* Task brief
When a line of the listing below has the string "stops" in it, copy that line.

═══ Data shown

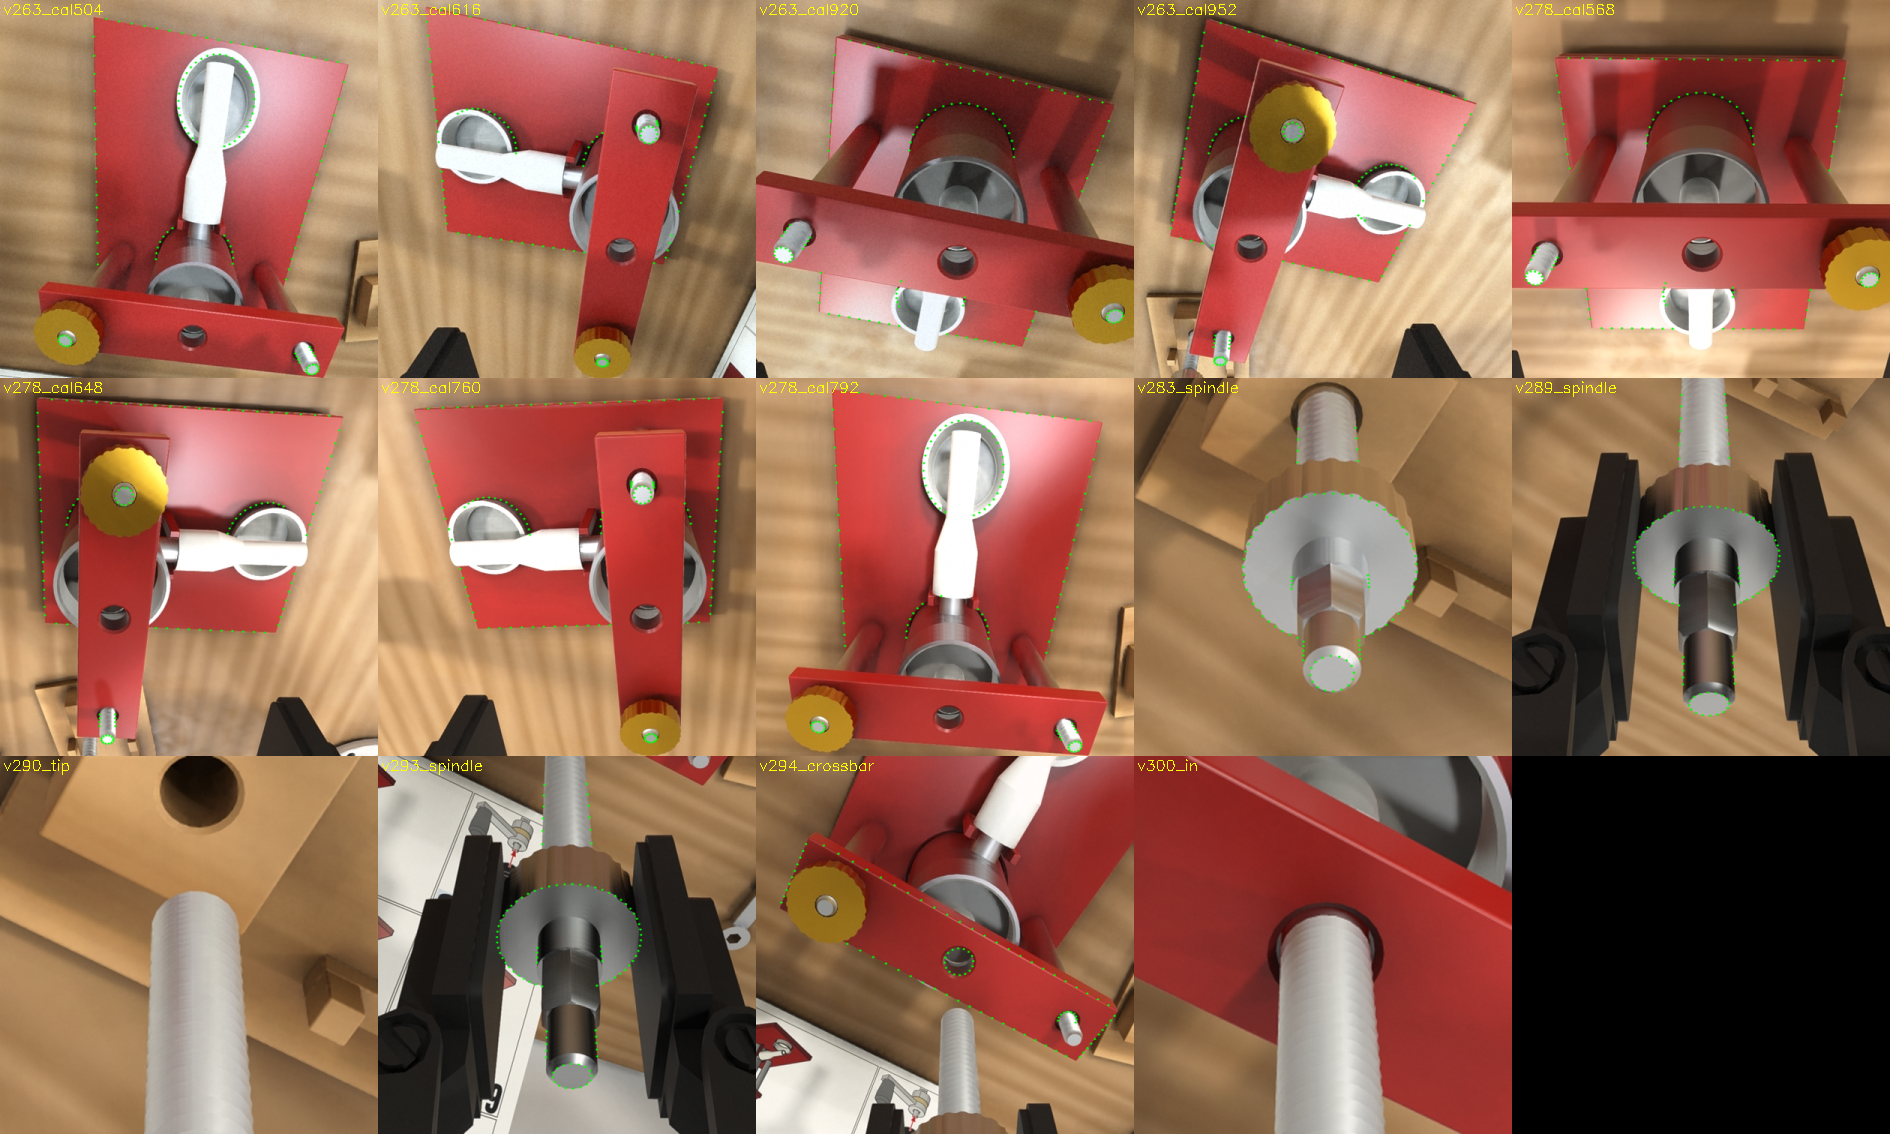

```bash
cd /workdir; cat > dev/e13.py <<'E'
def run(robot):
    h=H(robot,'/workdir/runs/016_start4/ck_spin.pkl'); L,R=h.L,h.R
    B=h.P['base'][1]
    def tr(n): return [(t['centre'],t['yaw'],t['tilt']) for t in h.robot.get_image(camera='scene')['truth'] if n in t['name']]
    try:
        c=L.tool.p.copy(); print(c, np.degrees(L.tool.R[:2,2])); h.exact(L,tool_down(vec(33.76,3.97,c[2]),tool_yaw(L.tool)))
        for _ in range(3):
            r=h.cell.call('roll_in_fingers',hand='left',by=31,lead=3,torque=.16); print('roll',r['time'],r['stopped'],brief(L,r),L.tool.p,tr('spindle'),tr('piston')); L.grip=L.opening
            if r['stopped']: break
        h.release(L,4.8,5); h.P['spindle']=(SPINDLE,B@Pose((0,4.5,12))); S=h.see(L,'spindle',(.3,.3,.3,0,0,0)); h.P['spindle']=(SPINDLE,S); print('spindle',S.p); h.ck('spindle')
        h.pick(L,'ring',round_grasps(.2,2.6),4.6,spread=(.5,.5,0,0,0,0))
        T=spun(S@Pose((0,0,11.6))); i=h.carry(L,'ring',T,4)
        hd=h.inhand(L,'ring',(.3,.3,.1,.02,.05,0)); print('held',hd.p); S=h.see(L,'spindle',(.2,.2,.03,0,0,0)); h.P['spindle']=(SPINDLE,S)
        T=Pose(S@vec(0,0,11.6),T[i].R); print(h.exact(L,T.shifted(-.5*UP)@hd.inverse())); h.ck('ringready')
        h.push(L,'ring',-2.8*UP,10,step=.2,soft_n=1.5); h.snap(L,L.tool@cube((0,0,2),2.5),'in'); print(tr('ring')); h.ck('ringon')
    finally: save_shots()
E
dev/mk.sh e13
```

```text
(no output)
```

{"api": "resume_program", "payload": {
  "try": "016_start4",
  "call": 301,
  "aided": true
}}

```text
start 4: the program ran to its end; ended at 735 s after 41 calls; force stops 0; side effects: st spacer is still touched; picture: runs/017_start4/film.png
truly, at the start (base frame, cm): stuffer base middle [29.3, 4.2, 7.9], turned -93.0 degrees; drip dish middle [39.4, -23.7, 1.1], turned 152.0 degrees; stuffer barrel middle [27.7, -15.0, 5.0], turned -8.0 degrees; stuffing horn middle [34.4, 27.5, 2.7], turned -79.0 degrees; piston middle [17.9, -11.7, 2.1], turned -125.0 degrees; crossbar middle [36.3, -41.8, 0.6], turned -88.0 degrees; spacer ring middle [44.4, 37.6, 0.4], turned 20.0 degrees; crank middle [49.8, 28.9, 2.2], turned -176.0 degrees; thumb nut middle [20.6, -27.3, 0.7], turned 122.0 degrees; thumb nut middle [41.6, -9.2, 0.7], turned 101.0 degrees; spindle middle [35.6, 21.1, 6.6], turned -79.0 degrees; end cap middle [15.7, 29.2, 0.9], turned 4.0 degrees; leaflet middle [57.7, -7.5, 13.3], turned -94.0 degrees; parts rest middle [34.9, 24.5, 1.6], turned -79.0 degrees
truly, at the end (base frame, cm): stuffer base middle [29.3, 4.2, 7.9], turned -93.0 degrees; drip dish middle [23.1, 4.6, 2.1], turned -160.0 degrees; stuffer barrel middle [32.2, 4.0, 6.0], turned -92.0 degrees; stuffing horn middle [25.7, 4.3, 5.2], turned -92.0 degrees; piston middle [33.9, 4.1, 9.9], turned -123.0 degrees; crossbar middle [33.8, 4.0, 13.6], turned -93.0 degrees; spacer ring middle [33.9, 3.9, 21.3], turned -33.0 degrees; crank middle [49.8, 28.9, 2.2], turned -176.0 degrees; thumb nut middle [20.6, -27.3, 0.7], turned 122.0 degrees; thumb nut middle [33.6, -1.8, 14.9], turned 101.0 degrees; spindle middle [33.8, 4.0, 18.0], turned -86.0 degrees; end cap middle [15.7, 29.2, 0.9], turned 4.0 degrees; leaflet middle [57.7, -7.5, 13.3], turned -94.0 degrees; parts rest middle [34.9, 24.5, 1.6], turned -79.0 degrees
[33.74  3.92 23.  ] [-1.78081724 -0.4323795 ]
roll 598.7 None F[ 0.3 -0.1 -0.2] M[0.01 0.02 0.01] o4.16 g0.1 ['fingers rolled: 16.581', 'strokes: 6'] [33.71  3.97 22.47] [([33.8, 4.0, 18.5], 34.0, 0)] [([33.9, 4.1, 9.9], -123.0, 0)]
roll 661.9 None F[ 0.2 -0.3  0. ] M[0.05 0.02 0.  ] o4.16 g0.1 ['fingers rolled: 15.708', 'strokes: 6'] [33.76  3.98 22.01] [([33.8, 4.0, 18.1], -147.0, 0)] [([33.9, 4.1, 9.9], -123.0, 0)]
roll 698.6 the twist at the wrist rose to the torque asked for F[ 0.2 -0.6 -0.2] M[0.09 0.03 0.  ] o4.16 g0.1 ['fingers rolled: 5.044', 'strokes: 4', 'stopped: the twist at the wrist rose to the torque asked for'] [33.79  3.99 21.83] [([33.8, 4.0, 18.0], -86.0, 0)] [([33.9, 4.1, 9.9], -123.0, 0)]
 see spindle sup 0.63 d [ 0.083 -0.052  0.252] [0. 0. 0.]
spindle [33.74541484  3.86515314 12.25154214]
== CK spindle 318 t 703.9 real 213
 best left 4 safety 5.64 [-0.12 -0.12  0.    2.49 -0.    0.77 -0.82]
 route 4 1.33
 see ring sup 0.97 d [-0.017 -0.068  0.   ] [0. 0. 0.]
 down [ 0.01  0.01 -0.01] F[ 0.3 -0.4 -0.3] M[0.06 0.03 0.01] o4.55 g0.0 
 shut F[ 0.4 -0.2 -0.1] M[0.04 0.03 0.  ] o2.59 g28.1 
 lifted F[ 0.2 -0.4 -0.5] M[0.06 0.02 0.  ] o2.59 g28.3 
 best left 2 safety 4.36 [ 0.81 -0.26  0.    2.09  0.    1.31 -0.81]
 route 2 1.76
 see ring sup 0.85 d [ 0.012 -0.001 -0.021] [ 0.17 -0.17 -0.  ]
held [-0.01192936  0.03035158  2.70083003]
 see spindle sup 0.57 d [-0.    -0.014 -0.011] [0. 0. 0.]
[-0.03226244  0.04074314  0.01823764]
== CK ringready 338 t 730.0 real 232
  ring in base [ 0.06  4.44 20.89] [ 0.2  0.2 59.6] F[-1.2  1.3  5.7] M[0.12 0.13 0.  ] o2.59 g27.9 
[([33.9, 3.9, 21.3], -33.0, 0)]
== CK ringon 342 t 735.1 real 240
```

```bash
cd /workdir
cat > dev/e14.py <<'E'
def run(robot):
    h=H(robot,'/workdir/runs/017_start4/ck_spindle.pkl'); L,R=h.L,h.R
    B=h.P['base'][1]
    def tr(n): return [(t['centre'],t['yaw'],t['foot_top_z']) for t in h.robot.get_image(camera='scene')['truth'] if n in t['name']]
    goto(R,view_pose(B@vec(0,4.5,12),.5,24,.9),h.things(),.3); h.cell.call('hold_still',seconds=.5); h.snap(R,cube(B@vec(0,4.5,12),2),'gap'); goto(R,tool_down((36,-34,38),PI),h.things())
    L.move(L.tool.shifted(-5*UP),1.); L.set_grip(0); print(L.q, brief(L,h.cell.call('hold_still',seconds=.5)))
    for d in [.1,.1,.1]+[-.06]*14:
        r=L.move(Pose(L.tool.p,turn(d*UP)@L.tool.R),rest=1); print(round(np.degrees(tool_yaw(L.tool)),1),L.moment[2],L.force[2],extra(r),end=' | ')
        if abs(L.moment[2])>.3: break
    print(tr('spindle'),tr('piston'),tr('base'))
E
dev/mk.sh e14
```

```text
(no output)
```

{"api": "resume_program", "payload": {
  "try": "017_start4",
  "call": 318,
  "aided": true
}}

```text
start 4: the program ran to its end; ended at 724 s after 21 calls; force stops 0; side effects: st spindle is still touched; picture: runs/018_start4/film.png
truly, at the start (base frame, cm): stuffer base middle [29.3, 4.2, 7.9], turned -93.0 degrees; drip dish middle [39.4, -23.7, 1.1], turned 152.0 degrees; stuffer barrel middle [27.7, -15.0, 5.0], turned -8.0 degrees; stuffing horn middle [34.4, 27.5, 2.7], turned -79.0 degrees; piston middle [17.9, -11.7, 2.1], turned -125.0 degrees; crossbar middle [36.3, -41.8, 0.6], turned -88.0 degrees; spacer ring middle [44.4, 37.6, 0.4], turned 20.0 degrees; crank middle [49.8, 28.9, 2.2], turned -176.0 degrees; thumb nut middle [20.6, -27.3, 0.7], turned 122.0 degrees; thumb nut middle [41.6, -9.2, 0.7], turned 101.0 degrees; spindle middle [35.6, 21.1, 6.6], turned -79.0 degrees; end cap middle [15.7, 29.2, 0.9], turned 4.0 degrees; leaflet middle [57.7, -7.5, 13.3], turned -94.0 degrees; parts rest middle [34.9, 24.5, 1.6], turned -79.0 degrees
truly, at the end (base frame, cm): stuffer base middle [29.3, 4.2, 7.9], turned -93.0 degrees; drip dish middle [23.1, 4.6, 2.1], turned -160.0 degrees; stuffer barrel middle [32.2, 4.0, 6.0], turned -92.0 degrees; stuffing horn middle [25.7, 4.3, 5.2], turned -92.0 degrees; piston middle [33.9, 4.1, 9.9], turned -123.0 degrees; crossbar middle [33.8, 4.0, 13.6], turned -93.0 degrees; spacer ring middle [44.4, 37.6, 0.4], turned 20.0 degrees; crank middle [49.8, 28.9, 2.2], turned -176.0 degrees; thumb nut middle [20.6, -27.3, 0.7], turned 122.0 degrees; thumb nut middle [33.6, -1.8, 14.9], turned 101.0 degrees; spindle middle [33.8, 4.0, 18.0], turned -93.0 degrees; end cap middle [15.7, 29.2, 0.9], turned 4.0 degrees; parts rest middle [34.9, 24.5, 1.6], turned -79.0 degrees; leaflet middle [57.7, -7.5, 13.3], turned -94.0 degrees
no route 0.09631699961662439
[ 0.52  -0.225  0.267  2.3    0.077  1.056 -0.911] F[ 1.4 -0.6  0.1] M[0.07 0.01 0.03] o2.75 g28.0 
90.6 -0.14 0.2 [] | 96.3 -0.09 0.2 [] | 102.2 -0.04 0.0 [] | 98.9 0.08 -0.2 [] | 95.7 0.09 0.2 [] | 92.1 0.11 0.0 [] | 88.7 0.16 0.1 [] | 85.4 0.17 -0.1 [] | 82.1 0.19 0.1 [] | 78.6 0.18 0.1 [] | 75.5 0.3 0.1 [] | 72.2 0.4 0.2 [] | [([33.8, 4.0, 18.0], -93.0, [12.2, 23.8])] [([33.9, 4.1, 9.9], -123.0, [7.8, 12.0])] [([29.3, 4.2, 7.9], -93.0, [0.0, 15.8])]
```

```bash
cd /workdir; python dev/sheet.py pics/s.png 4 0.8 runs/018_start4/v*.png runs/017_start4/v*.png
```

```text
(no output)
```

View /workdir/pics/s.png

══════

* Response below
start 4: the program ran to its end; ended at 735 s after 41 calls; force stops 0; side effects: st spacer is still touched; picture: runs/017_start4/film.png
start 4: the program ran to its end; ended at 724 s after 21 calls; force stops 0; side effects: st spindle is still touched; picture: runs/018_start4/film.png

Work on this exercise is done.